Connections are how applications and databases can communicate. There are two main ways this can be achieved:
- An external connection makes an internet round-trip, so it is much slower than internal communication. We recommend external connections if you are hosting only your database with us but not your front end. For applications, external connections can be made through the web server, as you would expect.
- An internal connection stays within our network and is thus much faster and more secure. We recommend this method if you host both your front-end and your database with Application Hosting and Database Hosting.
Add an Internal Connection
You can add internal connections from an application’s Settings page or a database’s Overview page. It doesn’t matter where you start the process; the result will be the same.
To add a connection from an application to a database, go to Applications > appname > Settings > in the Internal connections section, click Add connection, and select the database you’d like to create the internal connection to.
We can automatically populate an application’s environment variables from the database connection details. Do not copy and paste the internal connection details into environment variables. Click Add connection or Add application and select the Add environment variables… checkbox. This will automatically populate the environment variables from the database you’re connecting to.
Some applications may expect environment variables (keys) with different names. You can edit the names in the list before adding the connection or edit them later on the application’s Environment variables page.
Internal Connections and the Build Process
Internal connections are only available during runtime; they are not available during the build process.

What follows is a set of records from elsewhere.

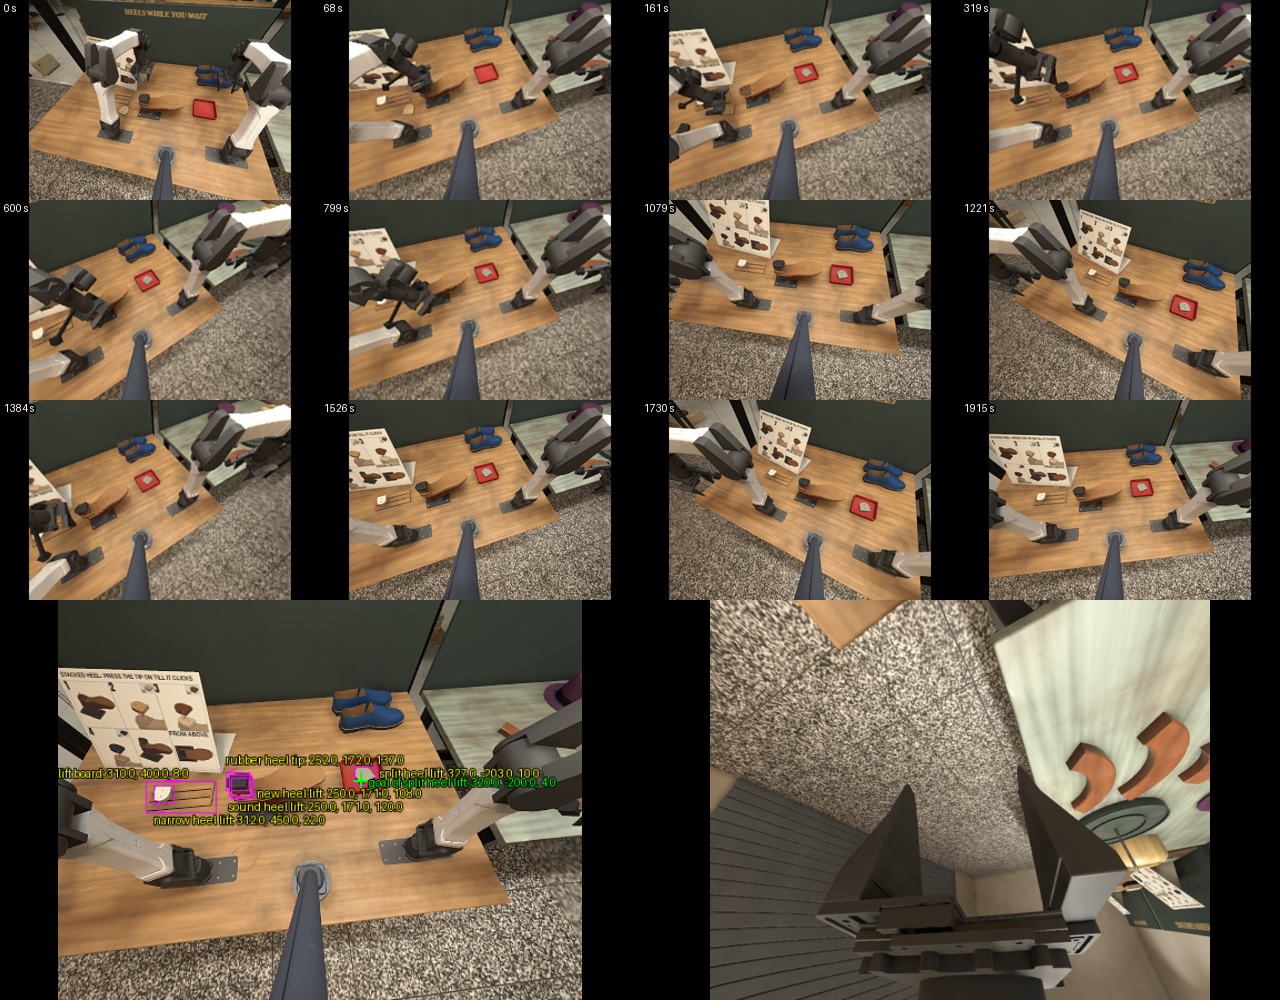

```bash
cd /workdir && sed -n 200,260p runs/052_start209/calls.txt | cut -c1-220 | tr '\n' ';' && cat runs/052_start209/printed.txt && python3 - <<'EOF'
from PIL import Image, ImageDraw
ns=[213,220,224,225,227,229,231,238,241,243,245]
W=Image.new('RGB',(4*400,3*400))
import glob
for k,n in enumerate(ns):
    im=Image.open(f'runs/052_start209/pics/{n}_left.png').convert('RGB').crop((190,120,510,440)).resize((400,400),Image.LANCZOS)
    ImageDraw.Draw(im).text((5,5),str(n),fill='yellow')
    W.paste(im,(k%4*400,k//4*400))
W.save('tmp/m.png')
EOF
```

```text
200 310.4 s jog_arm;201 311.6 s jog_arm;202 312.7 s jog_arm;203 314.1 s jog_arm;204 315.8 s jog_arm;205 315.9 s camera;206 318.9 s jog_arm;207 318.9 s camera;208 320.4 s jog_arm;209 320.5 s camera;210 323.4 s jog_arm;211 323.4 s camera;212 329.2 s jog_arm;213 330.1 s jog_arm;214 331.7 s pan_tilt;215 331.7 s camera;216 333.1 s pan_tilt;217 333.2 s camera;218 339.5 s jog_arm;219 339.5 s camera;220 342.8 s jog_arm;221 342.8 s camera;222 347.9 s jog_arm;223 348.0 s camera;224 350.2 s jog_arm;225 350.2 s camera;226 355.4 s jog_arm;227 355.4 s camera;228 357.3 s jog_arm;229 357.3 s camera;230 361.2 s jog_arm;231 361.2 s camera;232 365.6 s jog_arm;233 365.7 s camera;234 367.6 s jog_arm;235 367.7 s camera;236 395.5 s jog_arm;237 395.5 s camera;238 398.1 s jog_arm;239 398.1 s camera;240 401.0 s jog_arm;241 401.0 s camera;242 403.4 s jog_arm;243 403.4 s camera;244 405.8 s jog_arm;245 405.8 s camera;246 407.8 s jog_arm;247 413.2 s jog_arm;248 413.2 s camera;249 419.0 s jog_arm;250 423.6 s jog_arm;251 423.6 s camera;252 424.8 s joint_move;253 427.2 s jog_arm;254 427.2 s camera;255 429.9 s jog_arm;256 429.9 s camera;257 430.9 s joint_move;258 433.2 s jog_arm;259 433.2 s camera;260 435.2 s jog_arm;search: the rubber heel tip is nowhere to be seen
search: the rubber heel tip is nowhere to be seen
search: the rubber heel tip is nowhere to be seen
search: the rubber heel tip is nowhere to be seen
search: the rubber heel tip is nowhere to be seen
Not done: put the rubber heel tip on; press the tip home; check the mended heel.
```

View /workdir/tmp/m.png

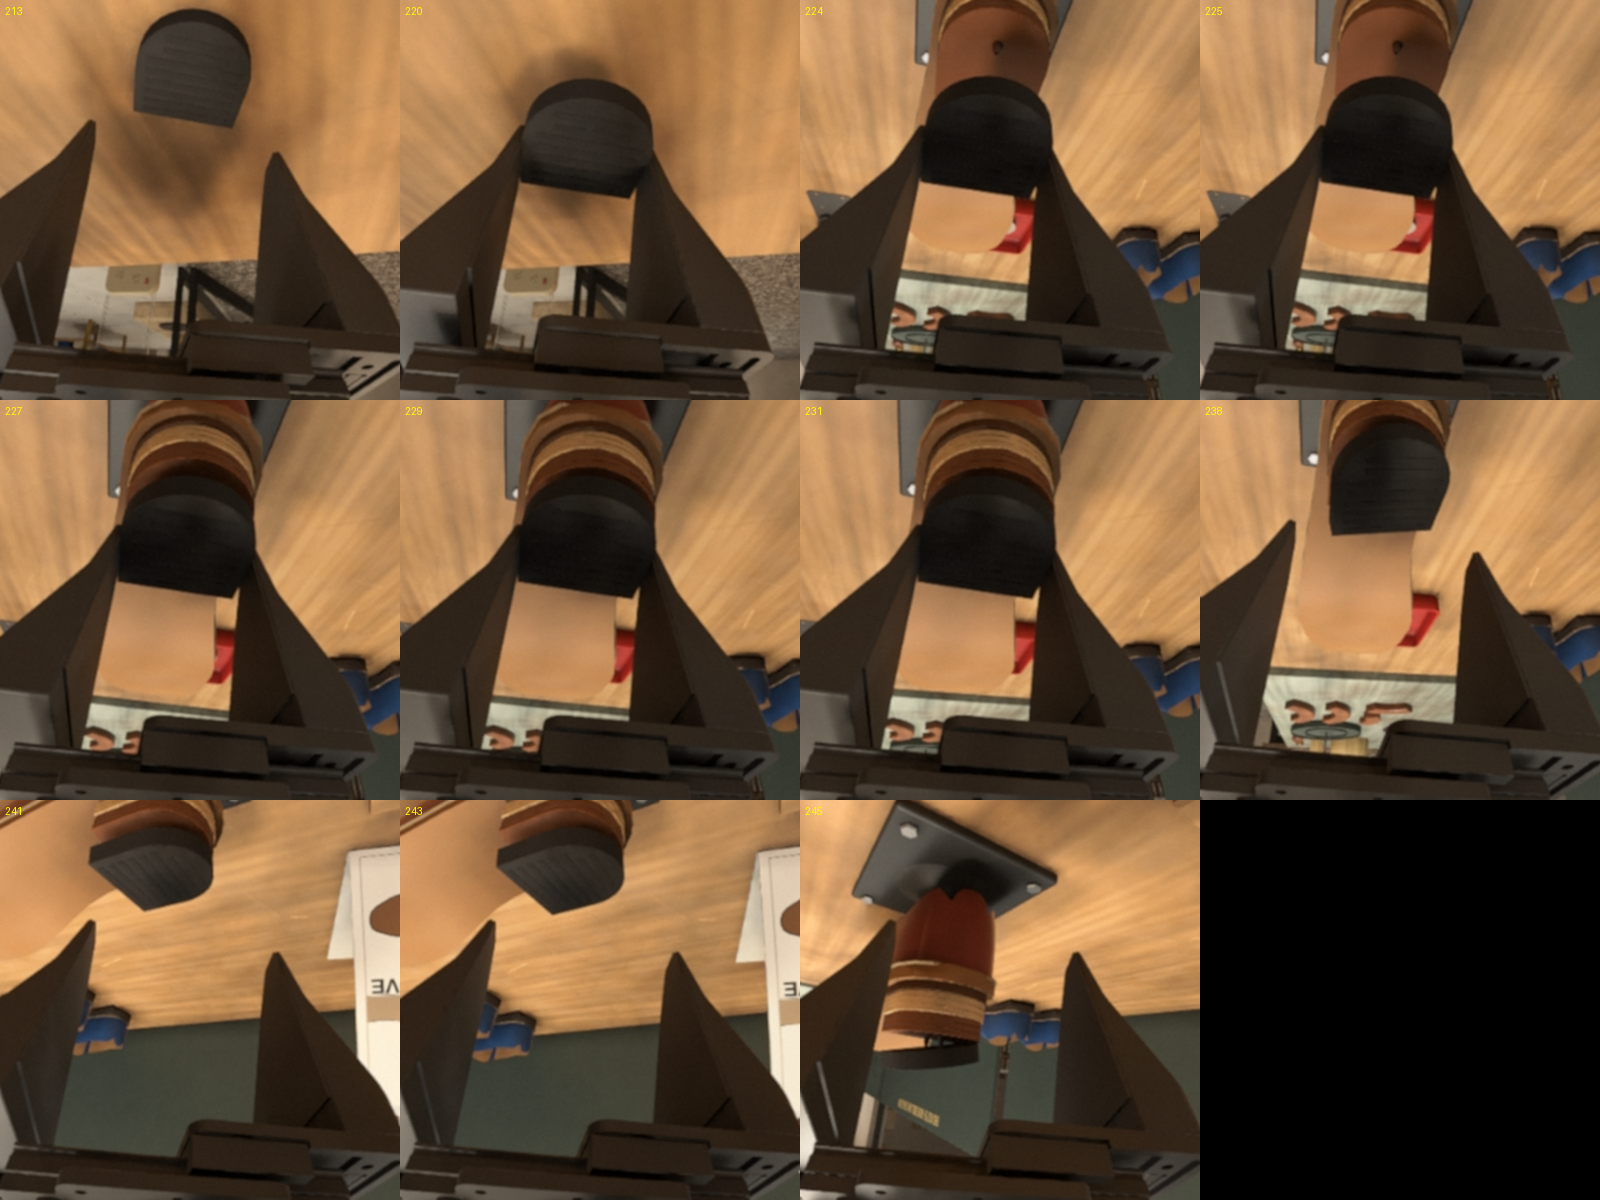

If your application tries to connect to a database using an internal connection during the build process, this causes an error that says the database is not running, which makes the build fail. This is expected because the internal connection is not live during the build; it can only be used during runtime.
There are a couple of ways to work around this.
Option 1: Move the logic that connects to the database from the application’s build command to the start command. For example: if you have a command like
prisma migrate in the build process and move that command to the start command, your application will only access the database during runtime, and the build will be successful.
Option 2: Add separate environment variables as needed for the database connection, one available for the build process, and the other only for runtime. The keys can be the same (e.g.
DB_CONNECTION_URL) as long as one is only available during the build process and the other is only available during runtime. Use the database’s External connection details (Databases > dbname > Overview > External connections) for the values of any variables to be used in the build process.
The port for internal connections to an application is 8080, and the port for internal connections to a database is 3306. The ports for these internal connections cannot be changed.
For applications, Kinsta automatically sets the
PORT environment variable. You do not need to define it yourself or hard-code it into the application. When an application is deployed, it is reachable on the internet on ports 80 and 443, and we route those ports to the container on port 8080.
Remove an Internal Connection
If you need to remove a connection, go to the Application’s Settings page, and under Internal connections, click the delete (trash can) icon.
In the Remove connection modal/pop-up, click Remove connection to confirm and remove the connection between the application and database.